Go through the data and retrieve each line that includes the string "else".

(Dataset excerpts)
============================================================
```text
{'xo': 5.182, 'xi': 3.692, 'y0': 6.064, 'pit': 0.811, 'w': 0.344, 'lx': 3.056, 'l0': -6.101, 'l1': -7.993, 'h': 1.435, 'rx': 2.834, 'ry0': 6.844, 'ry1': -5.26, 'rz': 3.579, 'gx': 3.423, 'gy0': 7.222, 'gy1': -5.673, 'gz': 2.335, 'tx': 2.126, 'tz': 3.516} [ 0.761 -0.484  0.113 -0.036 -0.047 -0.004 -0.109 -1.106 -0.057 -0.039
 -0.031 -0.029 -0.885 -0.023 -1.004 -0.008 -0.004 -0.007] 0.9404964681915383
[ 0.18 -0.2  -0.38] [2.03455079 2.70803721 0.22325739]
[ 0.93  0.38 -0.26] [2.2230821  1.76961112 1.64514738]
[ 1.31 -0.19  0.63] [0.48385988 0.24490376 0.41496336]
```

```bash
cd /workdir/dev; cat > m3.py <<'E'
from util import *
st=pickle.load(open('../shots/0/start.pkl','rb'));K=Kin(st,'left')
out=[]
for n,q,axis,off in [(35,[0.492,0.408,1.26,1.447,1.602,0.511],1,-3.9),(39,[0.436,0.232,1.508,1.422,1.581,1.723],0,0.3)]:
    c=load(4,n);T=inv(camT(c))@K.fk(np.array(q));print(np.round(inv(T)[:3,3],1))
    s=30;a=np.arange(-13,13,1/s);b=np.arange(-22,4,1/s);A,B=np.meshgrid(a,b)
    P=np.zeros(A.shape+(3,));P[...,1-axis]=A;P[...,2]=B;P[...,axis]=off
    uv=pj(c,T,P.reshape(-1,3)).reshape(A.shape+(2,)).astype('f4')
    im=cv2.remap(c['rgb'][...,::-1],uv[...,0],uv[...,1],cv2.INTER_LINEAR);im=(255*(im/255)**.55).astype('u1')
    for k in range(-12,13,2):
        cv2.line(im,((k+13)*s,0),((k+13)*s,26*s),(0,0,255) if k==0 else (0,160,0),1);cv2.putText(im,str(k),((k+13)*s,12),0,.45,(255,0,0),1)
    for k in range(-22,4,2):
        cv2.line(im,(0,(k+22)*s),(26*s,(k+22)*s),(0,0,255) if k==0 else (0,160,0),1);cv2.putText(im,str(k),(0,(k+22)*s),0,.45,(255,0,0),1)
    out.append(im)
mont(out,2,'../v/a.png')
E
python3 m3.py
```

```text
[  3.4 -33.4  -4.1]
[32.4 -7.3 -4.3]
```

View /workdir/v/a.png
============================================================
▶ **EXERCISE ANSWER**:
        cv2.line(im,((k+13)*s,0),((k+13)*s,26*s),(0,0,255) if k==0 else (0,160,0),1);cv2.putText(im,str(k),((k+13)*s,12),0,.45,(255,0,0),1)
        cv2.line(im,(0,(k+22)*s),(26*s,(k+22)*s),(0,0,255) if k==0 else (0,160,0),1);cv2.putText(im,str(k),(0,(k+22)*s),0,.45,(255,0,0),1)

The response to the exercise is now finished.